Агафону хорошо было знакомо состояние девушки. Он слушал и не перебивал.

- В школе мы трактор прошли, и прошлым летом я с Глашей на практике штурвалила. А батя из меня водовоза сделал. На кой шут нужна мне эта бочковозная механизация? Правильно ребята смеются. Как будто нельзя машину приспособить!

- Сама видишь, что машины едва с зерном справляются, - сказал Агафон.

- Ничего не вижу, совсем слепая и несознательная... По-вашему, раз я девчонка, значит, меня можно в бочку запихнуть. Ты свою агрономшу тоже так агитируешь? - неожиданно спросила она.

Не находя слов, Агафон растерянно заморгал глазами, выдернул из копны пук соломы и снова засунул его обратно.

- Никого я не агитирую, - крутя в руках соломинку, пробормотал он.

- Еще бы! - Даша передернула полными плечиками и приглушенно засмеялась. - Он, мамочки! Даже покраснел студент. Будто бы мы не знаем, что у вас с нею роман...

- Я смотрю, ты слишком много знаешь, - улыбнулся Агафон.

Ему было приятно слушать откровения Даши и в то же время чуть-чуть стыдно. За последнее время у них с Ульяной были добрые, дружеские отношения, и дальше этого пока не шло. После тяжелого разговора в саду они ни разу откровенно не говорили.

- Тут и знать нечего, студентик, - насмешливо продолжала Даша. Тамарка, по которой наш Колька вздыхает, рассказывала нам, как Улечка тебе там, на ферме, яишенки стряпала и молочком подпаивала, как теленочка.
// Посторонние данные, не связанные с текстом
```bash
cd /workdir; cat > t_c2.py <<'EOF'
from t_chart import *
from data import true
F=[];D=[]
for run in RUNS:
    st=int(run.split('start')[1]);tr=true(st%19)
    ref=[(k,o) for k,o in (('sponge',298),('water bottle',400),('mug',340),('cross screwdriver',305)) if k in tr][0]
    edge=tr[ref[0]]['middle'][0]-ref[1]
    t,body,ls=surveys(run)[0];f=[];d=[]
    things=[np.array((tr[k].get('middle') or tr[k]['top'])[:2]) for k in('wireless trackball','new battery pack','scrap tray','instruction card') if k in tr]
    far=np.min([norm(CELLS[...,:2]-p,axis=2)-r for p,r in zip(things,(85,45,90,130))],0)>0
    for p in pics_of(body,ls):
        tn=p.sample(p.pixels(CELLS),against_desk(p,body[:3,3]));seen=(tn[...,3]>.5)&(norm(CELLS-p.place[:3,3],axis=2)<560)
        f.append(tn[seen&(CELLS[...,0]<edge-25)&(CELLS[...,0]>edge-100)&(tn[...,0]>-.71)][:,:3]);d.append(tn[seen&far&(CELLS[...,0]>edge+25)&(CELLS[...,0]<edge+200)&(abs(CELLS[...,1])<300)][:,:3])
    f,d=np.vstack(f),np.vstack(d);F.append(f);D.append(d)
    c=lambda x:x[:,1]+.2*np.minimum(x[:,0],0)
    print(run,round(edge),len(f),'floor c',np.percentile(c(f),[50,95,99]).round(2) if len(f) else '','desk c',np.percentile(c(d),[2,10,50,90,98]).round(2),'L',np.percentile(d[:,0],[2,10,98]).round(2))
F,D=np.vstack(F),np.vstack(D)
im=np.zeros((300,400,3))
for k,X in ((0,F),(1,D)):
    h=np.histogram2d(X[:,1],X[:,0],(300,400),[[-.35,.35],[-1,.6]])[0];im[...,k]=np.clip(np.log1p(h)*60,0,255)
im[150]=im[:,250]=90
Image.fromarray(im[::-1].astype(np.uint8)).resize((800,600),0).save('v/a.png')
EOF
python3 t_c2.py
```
Вон она сюда идет. Ладно уж, не стану мешать...

Крепкая, сильная, вся какая-то кругловатая, она ловко вскочила, отряхнула с подола розового сарафана мусор, встала к Агафону спиной, потребовала кратко:

- Смахни солому.

Нисколько не удивляясь ее бесцеремонности, он поднялся и несколько раз провел ладонью по мягкой и влажной спине Даши, сдерживая озорное желание дать ей хорошего шлепка... Она поблагодарила его, обернувшись, на ходу добавила:

- Мы еще с Федькой нашему папаше преподнесем такой кувшинчик, будь здоров!..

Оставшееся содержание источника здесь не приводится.